Alimentando esta ideia, propõem-se temas de grande interesse prático no caderno JULGAR, orientados para a sua dimensão de instrumento de trabalho. Mariana Coimbra Piçarra analisa o direito de retenção do promitente-comprador, um dos temas que maior discussão têm suscitado, na sequência da interpretação fixada no Acórdão Uniformizador de Jurisprudência (STJ) n.º 4/2014. Ana Carolina Cardoso trata da mediação como um meio alternativo para a resolução dos litígios, deixando o seu olhar crítico sobre o papel ativo do juiz na tentativa de conciliação e apresentando um conjunto de propostas que visam proporcionar maior celeridade processual, designadamente a introdução da mediação no seio dos tribunais. Sofia Marques e Fernando Vieira trazem-nos um olhar médico sobre o sistema de interdição e de inabilitação, incluindo as suas limitações como resposta a uma situação de incapacidade, referindo os principais problemas do atual regime jurídico português nesta matéria e apontando, para futuro, o caminho da alternativa menos restritiva e da criação de novas medidas.

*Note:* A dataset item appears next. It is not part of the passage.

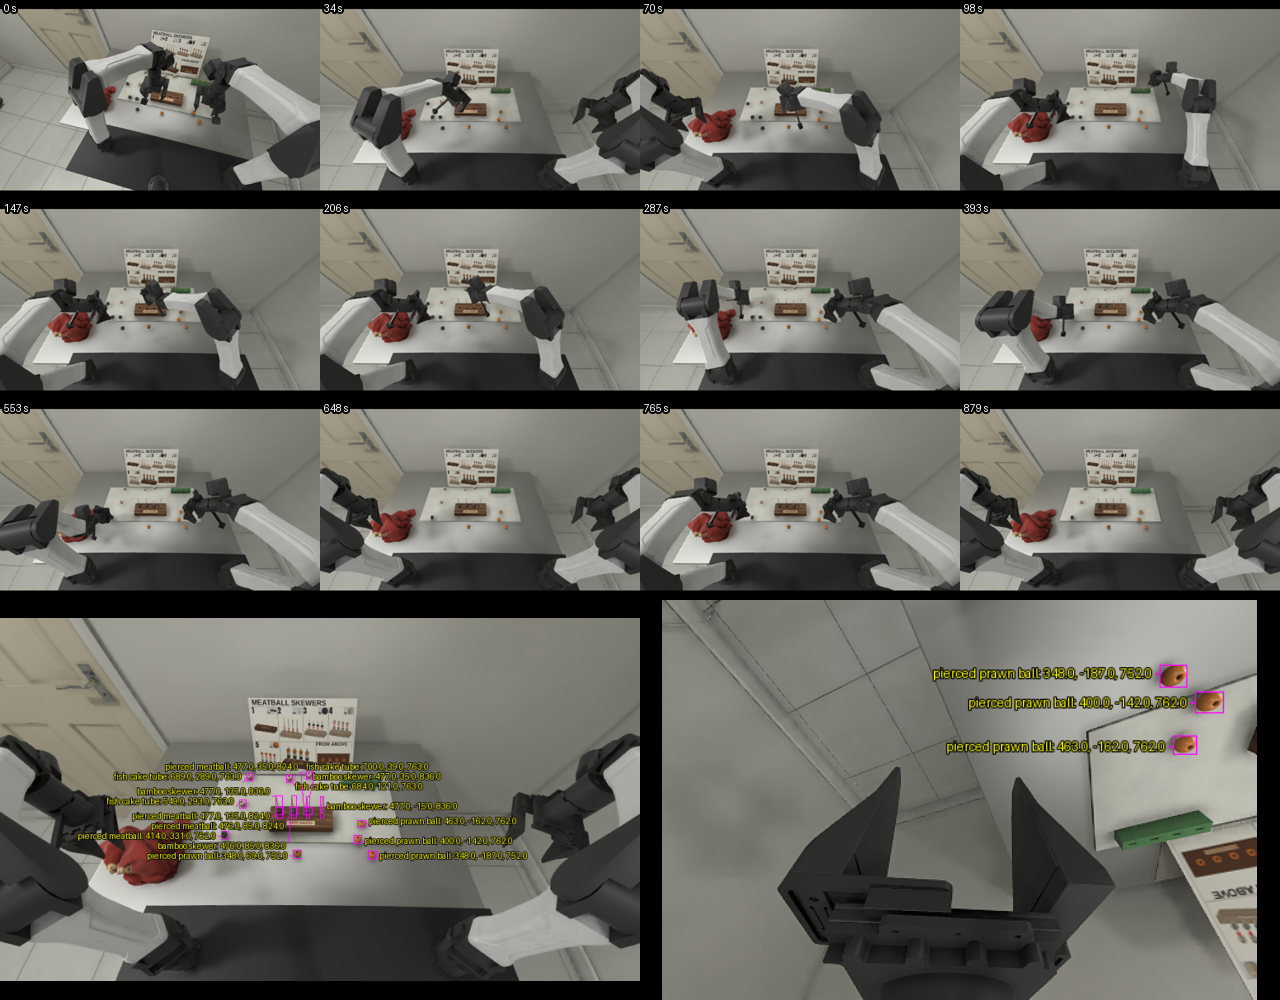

Publicam‑se, no caderno DEBATER, algumas das intervenções da conferência internacional “Tribunais Constitucionais: entre o Político e o Jurídico”, organizada no passado dia 30 de junho de 2017 pela Associação Sindical dos Juízes Portugueses e pela MEDEL – Magistrats Européens pour la Démocratie et les Libertés, com a colaboração da Escola de Direito do Porto da Universidade Católica Portuguesa e da ANESC – Academic Network on European Social Charter and Social Rights.

A especial natureza e papel dos tribunais constitucionais – órgãos a quem cabe apreciar atos políticos de acordo com critérios estritamente jurídicos – coloca‑os na linha da frente do combate pela independência do Poder Judicial. Muitas vezes olhados pelos demais tribunais como órgãos “politizados” (pela forma como os seus juízes são escolhidos) e pelo poder político como “força de bloqueio” sem legitimidade democrática (atenta a não eleição dos seus juízes), é especialmente nos momentos de crise que a independência dos tribunais constitucionais se revela essencial e mais é posta à prova.

No passado recente, em Portugal, esteve o Tribunal Constitucional na linha de mira quando foi chamado a pronunciar-se sobre as medidas de austeridade aprovadas pelo governo em cumprimento do programa de auxílio financeiro da chamada Troika e também aí foi alvo de críticas de todos os quadrantes: de um lado, aqueles que reclamavam uma maior intervenção e defesa intransigente do texto da Constituição; de outro, os que exigiam mais neutralidade e a ponderação de critérios de oportunidade e conjunturais na apreciação das medidas de austeridade económica. A intervenção do Tribunal Constitucional nesse período é analisada no texto do Mestre Pedro Coutinho (o qual, numa exceção à regra editorial desta revista, se opta por publicar também na sua versão original inglesa, por ter sido a língua na qual originalmente foi escrito, uma vez que se destinava aos participantes estrangeiros da conferência), que faz uma resenha dos principais acórdãos proferidos durante o período da austeridade económico‑financeira.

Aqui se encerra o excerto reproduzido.